Materials and methods

Case-control study design and descriptive statistics

Study participants were drawn from the NS-affected Acholi community of Tumangu Village in Lamit Parish, Labongo Akwang Sub-County, Kitgum District, north central Uganda. Nodding syndrome cases (NS), household controls (HC) and community controls (CC) were randomly selected, individually screened, and matched, whenever possible, by both age and gender. NS was defined according to an international consensus definition [1]. Household controls (HC) were recruited from households with NS cases, and community controls (CC) were drawn from NS-free households in the same community. HC and CC had no history of head nodding or other seizures, including febrile seizures [2]. Weight was measured using a calibrated digital scale. Height was measured using a vertical stadiometer. Each child was measured clothed and barefoot.

Informed consent and human experimentation guidelines

The study design was approved by the Institutional Review Board (IRB) of Oregon Health & Science University (OHSU), Portland, Oregon, USA, in concert with the Research and Ethics Committee (REC) of the School of Medicine (SOM), College of Health Sciences, Makerere University, Kampala, Uganda. The university SOM-REC-approved research plan was reviewed and approved by the Uganda National Council for Science and Technology, the Office of the President of Uganda, and the Chairman, Local Council III, Kitgum District, northern Uganda [2]. The research team worked closely with the Tumangu Village Health Team Leader in carrying out the study in Tumangu Village. Parents and or guardians (caregivers) of children gave informed consent on behalf of all child participants. Informed consent for the interview was administered orally and data were collected by 5 Ugandan medical students who spoke with household caretakers in the Acholi language under the supervision of an academic physician who was born and nurtured near Kitgum Town. OHSU-IRB/SOM-REC-approved oral consent was employed because the caregivers could not read the documents. Oral consent was documented by placement of an inked thumbprint on the consent forms. One copy of the set of executed consent forms was deposited with the Department of Food Technology and Nutrition, College of Agricultural and Environmental Sciences, Makerere University, Kampala, Uganda [2].

Serology

Specific IgG-class antibodies for measles virus (MV), rubella virus (RV), herpes simplex virus-1 (HSV-1), and cytomegalovirus (CMV) were determined with commercially available Elisa kits (Euroimmun, Lubeck, Germany), according to the manufacturer's instructions.
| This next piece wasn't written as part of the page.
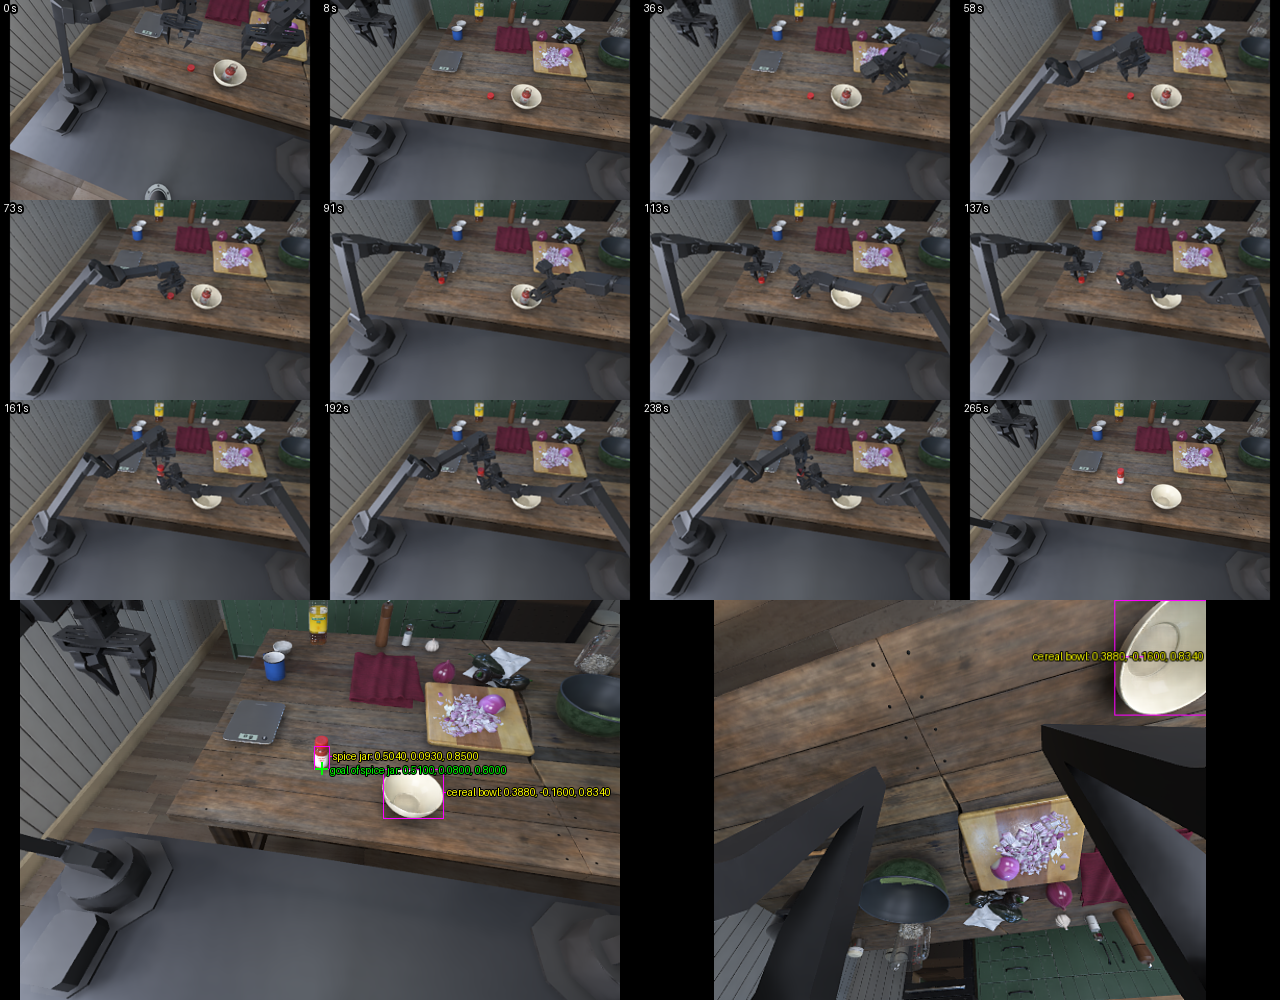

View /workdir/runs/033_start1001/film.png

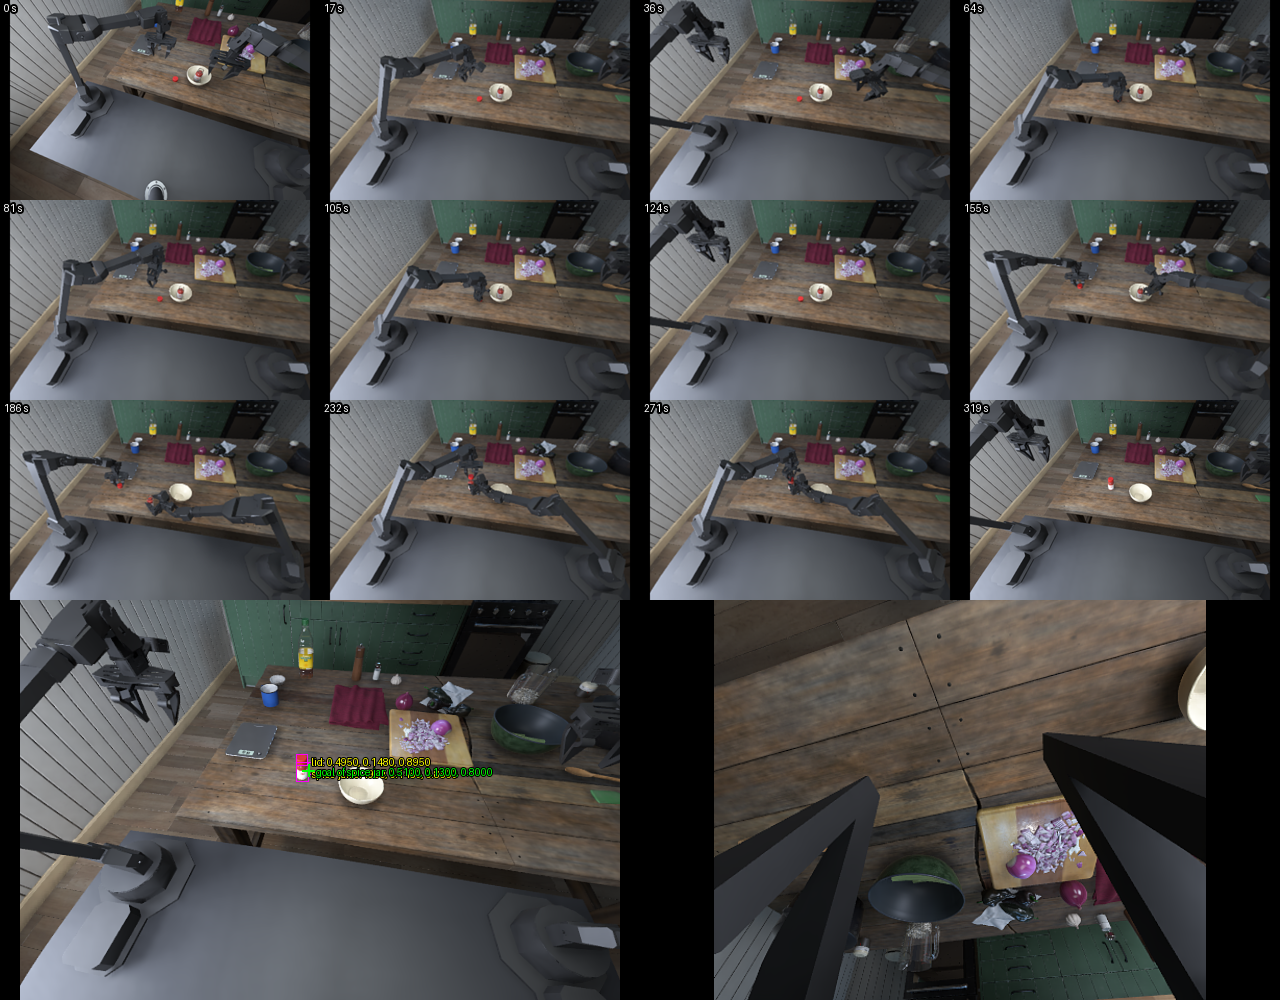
Results were evaluated semi-quantitatively by calculating the ratio of the absorbance of NS or control samples (HCs and CCs) over the absorbance of a cutoff calibrator. A ratio value of <0.8 was considered negative; a ratio value of ≥0.8 < 1.1 was considered equivocal (borderline); and a ratio value ≥1.1 was considered positive. A chi-square test of independence was performed to examine the relationship of testing positive for MV, RV, HSV-1, and CMV IgG-class antibodies and having NS.

Study limitations

(a) The case-control study [2] that provided the samples for the current study relied heavily on the recall of caregivers, the accuracy of which is unknown. Self-report bias was however circumvented by the unbiased serology analyses reported here. (b) Unequal numbers of NS, HC, and CC samples were compared because some of the samples had been entirely spent in previous analyses [2]. Yet, such differences were small and sufficient statistical power was retained to draw accurate conclusions about the study populations. (c) The assumption that healthy siblings (HC) of a NS case were equally likely to have been immunized against measles during a measles vaccination campaign is unproven but probable. (d) No information was collected regarding the possibility of passive immunization acquired through physiologic transfer of maternal measles antibodies from mother to child. However, it is reasonable to assume that this potentiality would have evenly affected all three (NS, HC and CC) study populations. In sum, we anticipate that the study limitations outlined above did not differentially affect the evaluation of exposure among the cases and controls to significantly influence the outcomes and conclusions presented here.

Results

The average [mean ± SD] age, height, and weight of study participants were as follows: NS [15.6 ± 1.75 years, 151.5 ± 11.58 cm, 38.2 ± 10.30 Kg]; HC [13.0 ± 3.45 years, 144.3 ± 14.74 cm, 33.6 ± 10.44 Kg]; and CC [15.4 ± 1.42 years, 161.8 ± 9.97 cm, 47.4 ± 8.15 Kg]. We found differences in the prevalence of the measles virus (MV) serotype (but not of three other common neurotropic viruses) in a subset of northern Ugandan NS cases compared with healthy household controls (HC) and community controls (CC) matched to the extent possible for age, gender and family size (Table 1). We carried out IgG ELISA serology on 38 NS, up to 39 HC and up to 23 CC samples that had been frozen (-80 °C) with one brief thaw since collection in 2014 [2]. Antibody titers for MV, RV, HSV-1, and CMV were measured in two runs, and a 10% random sample of each of the three groups was re-run to confirm initial test results. In contrast to near universal serology evidence of prior RV, HSV-1, and CMV infection of NS, HC, and CC (with no significant association between testing positive for RV, HSV-1, and CMV IgG antibodies and having NS), the number of positive IgG-class MV antibodies was significantly higher [3-fold; χ2 (1, Ν = 68) = 10.06, p = 0.0015] in NS than HC and twice as high in NS than HC + CC [2-fold; χ2 (1, Ν = 89) = 10.29, p = 0.0058] (Table 1).
Table 1

Serology: Measles virus (MV), rubella virus (RV), herpes simplex virus-1 (HSV-1), and cytomegalovirus (CMV) specific IgG-class antibodies were determined in Nodding syndrome cases (NS), household controls (HC), and community controls (CC). There was a significant association between testing positive for MV IgG antibodies and having NS (p < 0.05) even when the borderline values were included in the calculation (data not shown). There was no significant association between testing positive for RV, HSV-1, and CMV IgG antibodies and having NS. Some samples were measles-positive and rubella-negative, and many rubella-positive samples were measles-negative. Data reproducibility of 10% samples per group was 100%.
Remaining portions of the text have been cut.